Limitations of Treatment options

Survival of patients with advanced, recurrent or metastatic HPV+ cancers is still suboptimal, although some treatment options exist.

Recurrent, metastatic cervical cancer has a poor survival, with the main standard of care treatment options chemotherapy, antibody against VEGF . For Head and neck cancers, the treatment options in Europe are chemotherapy and antibody therapy against epidermal growth factor receptor. For anal and penile cancers, currently only chemotherapy options are available (Miles et al., 2017).

CPI Approvals

The recent approvals of Check Point Inhibitors (CPIs) in Head and Neck and cervical cancers (USA only) holds promise by targeting the patient’s own immune system. But the response rates of these new CPIs are below 24% (Shibata et al., 2019). In addition HPV therapeutic vaccines have little efficacy against HPV-associated cancers when applied as a solo therapy. TIGER proposes a highly innovative three pronged approach to revolutionise treatment options and address the critical unmet need for robust HPV+ cancer treatments.

Therapeutic Cancer Vaccines to date

Previous attempts to use cancer vaccines have showed mixed results.
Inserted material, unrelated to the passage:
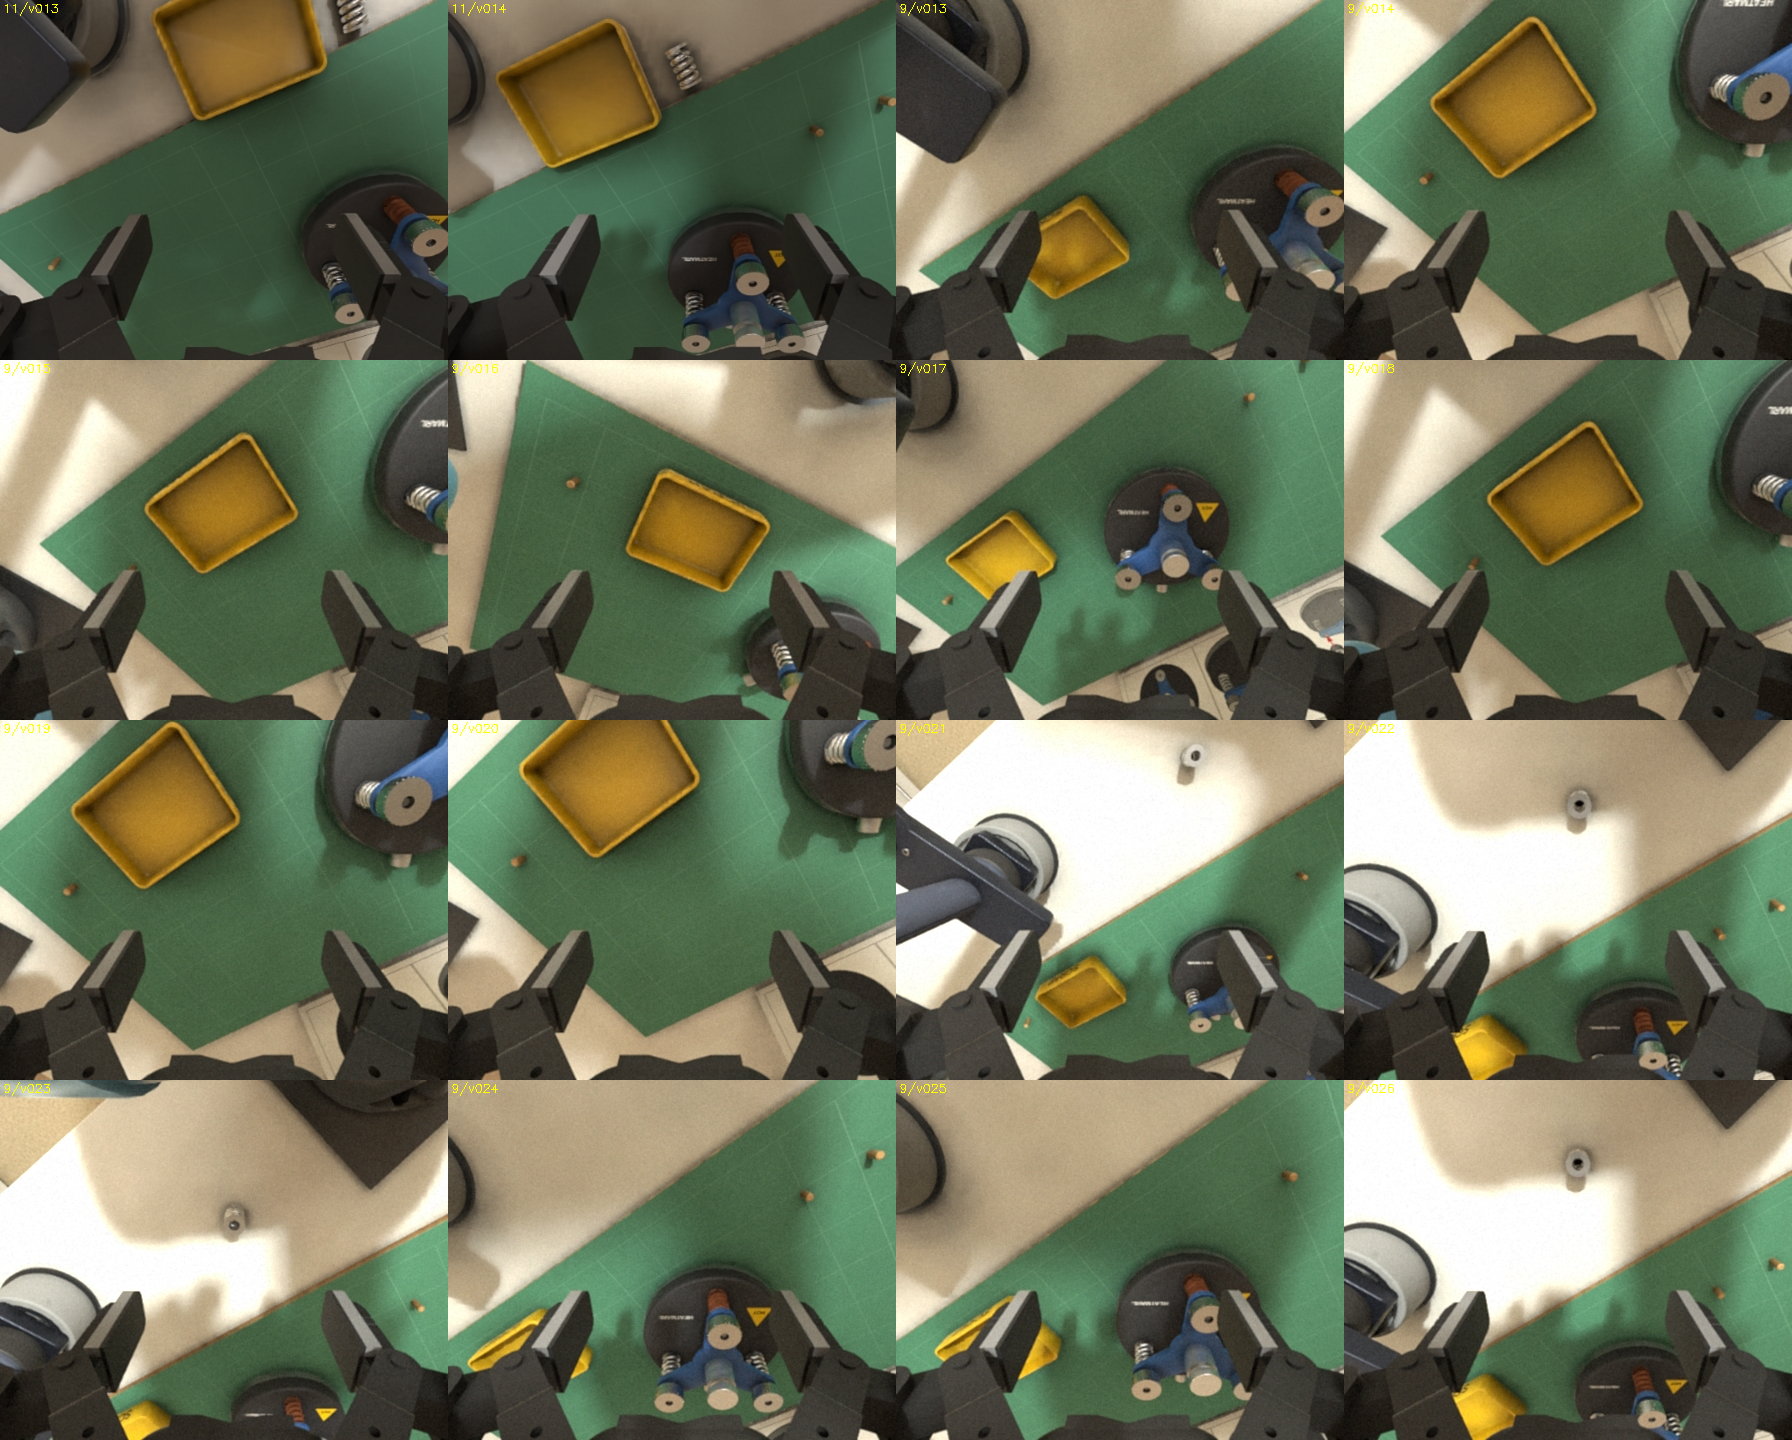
One reason for underperformance of cancer-vaccines is the fact that tumors activate immunosuppressive mechanisms that counteract the vaccine-induced T-cell immune response. It is, therefore, hypothesized that the combination of a cancer vaccine with T-cell suppression-preventing anti-PD1 therapies may translate into an additive clinical benefit (Galon J and Bruni D, 2019). Currently, HNSCC is the only HPV16+ cancer for which anti-PD1 therapies are approved in EU and US with historical data on the clinical efficacy of anti-PD1. For this reason HNSCC was selected as one of the indications to establish a proof of concept.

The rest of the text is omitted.